The first morning back in the Li estate felt like waking in someone else's memory.
Li Yun stood in front of the mirror in his courtyard chamber, fingers running through his unruly dark hair. A servant had laid out a fresh robe, the crest of the Li family embroidered across the chest—a golden dragon curling through plum blossoms.
He hadn't worn the symbol in five years.
His fingers paused at the embroidery.
Who was he wearing this for now?
Certainly not his father, still shut away in "closed-door cultivation." A convenient absence.
And not for Lady Shen. She hadn't asked him to. But she'd watched closely when he wore his plain sect robes yesterday, as if measuring how far the boy had grown in her absence.
He pulled the robe on anyway.
The halls of the manor were too quiet.
As Yun walked toward the ancestral hall, old portraits lined the walls—past patriarchs of the Li family, all stern-eyed and distant. At the end of the corridor, a new painting had been hung.
He stopped cold.
It was his mother.
Painted in soft strokes—her lips curved faintly, eyes gentle, dressed in her ceremonial robes. But her eyes… they didn't shine like he remembered. Something in the painting was wrong. Too still. Too perfect. Like a version of her someone had tried to remember... but failed.
There was a small nameplate below:
Li Qinyue, First Wife of Lord Li. Beloved. Departed. Never Forgotten.
Never forgotten?
Then why had her rooms been sealed like a crime scene?
Why had her son been cast off to a backwater sect with no protection, no answers?
And why had no one told him… she was burned with no burial rites?
He stared at the painting for a long time, hands clenched. The portrait almost seemed to watch him back.
Then, soft footsteps.
Lady Shen stood at the end of the corridor, watching him.

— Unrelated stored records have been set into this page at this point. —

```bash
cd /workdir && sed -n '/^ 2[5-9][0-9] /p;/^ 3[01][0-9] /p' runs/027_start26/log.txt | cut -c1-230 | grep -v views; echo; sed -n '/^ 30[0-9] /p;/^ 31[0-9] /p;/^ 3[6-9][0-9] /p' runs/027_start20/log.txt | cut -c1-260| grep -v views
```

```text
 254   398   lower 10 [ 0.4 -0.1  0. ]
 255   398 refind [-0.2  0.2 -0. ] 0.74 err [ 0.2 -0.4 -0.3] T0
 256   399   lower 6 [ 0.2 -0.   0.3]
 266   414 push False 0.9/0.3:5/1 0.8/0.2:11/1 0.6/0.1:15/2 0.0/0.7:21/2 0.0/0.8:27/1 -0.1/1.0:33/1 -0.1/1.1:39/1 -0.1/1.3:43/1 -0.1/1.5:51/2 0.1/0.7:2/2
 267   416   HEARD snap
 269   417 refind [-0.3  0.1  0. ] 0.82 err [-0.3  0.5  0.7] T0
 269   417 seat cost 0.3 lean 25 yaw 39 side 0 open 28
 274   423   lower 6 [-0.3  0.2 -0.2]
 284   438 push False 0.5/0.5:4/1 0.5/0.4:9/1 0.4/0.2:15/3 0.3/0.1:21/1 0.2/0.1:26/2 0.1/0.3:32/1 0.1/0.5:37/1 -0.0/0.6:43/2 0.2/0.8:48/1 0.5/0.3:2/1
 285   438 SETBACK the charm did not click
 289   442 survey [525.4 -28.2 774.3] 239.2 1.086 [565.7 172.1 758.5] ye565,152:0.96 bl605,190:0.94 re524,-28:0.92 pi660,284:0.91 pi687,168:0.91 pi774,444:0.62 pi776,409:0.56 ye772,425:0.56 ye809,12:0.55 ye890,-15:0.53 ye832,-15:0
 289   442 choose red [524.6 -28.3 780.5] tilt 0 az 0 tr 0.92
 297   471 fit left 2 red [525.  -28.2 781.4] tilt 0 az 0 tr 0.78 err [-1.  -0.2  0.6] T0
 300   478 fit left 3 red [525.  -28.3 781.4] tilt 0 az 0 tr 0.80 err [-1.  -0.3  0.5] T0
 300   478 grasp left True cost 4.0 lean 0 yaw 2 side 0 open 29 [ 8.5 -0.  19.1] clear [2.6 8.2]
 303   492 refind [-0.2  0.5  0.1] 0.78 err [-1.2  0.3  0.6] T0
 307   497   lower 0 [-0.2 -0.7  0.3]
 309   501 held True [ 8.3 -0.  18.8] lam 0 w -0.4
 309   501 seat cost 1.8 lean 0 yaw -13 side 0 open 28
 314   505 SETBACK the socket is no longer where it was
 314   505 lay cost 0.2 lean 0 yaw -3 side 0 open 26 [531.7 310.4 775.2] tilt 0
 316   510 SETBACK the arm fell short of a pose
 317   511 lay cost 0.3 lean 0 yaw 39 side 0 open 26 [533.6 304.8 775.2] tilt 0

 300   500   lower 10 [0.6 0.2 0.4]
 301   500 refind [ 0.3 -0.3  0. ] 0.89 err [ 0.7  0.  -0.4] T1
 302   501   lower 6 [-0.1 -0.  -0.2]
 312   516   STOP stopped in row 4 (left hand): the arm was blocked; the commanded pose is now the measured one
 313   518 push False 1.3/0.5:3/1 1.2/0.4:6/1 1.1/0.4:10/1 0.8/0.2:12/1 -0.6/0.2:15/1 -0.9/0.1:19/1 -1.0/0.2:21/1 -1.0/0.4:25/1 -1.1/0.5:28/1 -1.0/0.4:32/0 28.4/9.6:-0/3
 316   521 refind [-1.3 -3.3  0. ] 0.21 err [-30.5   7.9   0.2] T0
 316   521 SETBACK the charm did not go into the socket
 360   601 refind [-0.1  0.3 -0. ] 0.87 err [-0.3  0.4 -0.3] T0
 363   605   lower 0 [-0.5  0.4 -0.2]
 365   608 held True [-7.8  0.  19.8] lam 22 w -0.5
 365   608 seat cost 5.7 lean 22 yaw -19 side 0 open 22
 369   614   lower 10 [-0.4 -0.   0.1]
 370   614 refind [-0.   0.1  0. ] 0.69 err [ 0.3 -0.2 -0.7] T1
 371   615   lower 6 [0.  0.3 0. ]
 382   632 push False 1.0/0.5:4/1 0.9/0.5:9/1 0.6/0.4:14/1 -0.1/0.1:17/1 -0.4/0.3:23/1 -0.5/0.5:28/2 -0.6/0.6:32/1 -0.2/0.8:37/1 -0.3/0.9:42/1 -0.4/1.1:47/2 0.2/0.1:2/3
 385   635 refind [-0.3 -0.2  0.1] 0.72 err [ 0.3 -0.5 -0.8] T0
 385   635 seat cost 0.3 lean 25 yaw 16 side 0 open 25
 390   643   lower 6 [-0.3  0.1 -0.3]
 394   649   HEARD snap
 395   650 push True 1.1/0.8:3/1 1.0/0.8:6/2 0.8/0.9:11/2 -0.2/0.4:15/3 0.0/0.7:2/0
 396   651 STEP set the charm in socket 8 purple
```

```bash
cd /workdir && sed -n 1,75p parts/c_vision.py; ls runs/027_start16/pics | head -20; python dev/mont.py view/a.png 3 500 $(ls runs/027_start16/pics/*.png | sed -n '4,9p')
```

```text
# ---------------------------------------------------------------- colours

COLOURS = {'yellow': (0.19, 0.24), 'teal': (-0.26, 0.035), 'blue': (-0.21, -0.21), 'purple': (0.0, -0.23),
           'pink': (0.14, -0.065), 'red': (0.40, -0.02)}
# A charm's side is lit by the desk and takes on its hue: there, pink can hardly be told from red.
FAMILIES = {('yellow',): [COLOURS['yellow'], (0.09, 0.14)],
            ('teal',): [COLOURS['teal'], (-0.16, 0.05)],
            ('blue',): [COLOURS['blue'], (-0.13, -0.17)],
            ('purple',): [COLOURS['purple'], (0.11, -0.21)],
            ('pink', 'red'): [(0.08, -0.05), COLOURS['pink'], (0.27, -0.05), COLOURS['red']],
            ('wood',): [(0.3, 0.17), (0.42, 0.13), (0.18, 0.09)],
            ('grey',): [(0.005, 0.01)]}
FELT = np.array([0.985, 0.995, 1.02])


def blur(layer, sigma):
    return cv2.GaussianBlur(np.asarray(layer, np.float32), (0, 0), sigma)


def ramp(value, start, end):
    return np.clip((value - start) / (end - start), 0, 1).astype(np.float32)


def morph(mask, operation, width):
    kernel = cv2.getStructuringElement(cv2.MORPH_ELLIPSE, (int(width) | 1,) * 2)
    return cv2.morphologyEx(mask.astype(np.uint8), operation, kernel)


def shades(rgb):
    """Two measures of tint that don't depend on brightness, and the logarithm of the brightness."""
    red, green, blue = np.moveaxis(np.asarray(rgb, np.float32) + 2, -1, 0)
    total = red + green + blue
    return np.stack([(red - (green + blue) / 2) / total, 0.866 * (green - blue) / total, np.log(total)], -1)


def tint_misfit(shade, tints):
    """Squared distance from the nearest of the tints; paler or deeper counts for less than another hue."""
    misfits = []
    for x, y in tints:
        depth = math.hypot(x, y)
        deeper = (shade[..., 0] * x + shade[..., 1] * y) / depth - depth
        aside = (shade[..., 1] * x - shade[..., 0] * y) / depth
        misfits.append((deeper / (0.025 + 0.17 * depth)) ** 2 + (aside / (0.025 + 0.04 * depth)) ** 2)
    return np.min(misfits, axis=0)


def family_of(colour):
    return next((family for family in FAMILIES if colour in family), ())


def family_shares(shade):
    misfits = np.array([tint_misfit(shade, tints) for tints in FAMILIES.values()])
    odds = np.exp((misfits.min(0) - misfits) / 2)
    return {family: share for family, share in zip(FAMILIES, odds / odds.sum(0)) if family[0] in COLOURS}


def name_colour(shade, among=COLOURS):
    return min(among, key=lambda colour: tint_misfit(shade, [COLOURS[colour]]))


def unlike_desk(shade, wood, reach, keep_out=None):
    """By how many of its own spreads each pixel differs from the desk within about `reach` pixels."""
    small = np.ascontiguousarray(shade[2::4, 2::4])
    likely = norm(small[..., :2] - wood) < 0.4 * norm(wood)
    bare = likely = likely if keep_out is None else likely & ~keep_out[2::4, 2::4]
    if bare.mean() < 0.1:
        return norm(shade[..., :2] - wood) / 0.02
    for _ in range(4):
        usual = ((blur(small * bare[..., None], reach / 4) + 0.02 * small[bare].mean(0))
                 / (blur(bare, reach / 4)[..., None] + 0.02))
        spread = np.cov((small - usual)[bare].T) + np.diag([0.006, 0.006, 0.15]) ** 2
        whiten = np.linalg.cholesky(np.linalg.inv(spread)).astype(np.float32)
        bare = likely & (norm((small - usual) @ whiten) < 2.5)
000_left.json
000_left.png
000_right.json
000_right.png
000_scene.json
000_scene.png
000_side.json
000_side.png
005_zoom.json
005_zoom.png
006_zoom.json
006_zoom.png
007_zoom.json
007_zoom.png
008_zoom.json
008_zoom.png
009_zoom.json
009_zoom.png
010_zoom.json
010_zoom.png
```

She wore white today—white silk robes embroidered with quiet snowdrops. Her hair was tied with a single silver clasp. Understated. Controlled. As always.
"She was beautiful," she said softly, approaching.
Yun didn't respond.
"She used to stand in this hallway every morning," she continued, tone unreadable. "Watching your father train in the southern yard. She never liked portraits. Said they made people look like ghosts."
Yun's jaw tightened. "And yet here she is. Hung like a memory no one visits."
Lady Shen's expression didn't change. "I had it commissioned."
His head turned sharply. "You?"
She met his gaze without flinching. "No one else would."
Silence pressed between them.
"Why?" he asked finally.
Lady Shen looked at the painting, her voice barely audible. "Because I wronged her. Even if I didn't mean to."
He studied her carefully. For the first time… she didn't sound like the woman who had stolen his home.
"What happened to her?"
Lady Shen didn't answer at once. Her eyes drifted to the ceiling, then back to him.
"She died in her sleep. That's what the doctors said."
"That's what they told you," he corrected.
She didn't argue.
Instead, she asked, "Would you like to see her room?"
That made him freeze.
"I thought it was sealed."
Her expression flickered. "It was. Until last year."
He hesitated. A breath. A heartbeat.
"Yes."
Lady Shen led him through a winding corridor to a wing he hadn't visited in years. The heavy doors creaked open, revealing a room frozen in time.
Silken bedding. Books half-opened on a desk. A wooden comb still resting by the mirror. And the faint scent of jasmine… as if it had waited for him.
He stepped inside, almost afraid to breathe.
The dust had been cleared.
"She used to write," Yun whispered, picking up a half-finished poem on the table. Her handwriting curved like flowing water.
"She loved words," Shen said, her voice distant. "She was always humming lines of poetry."
Yun set the paper down, throat tight.
"She didn't want me to leave," he murmured. "But after she died... no one said anything. I just woke up one morning and the servants told me to pack."
Lady Shen turned away, walking slowly to the window. "Your father was... grieving. He made mistakes."
"Mistakes?" Yun's voice was low. "I was sent away without a single goodbye. And you—" He stopped himself.
Lady Shen turned then, her gaze sharp. "And I what, Yun'er?"
Her tone wasn't cruel. But it wasn't soft either.
He looked at her, really looked.
She was still young. Too young, perhaps, to be a widow. Barely older than thirty. Her beauty hadn't dulled with time—it had sharpened. Matured.
"I don't know," he muttered. "I haven't figured that out yet."
There was a pause.
And then she said something he didn't expect.
"Then take your time. But don't assume you know everything just because you remember nothing."
With that, she stepped out of the room, leaving him surrounded by shadows and memory.
Yun turned back to the poem.
It ended on a single line:
"Even plum blossoms fade… but not the longing beneath their petals."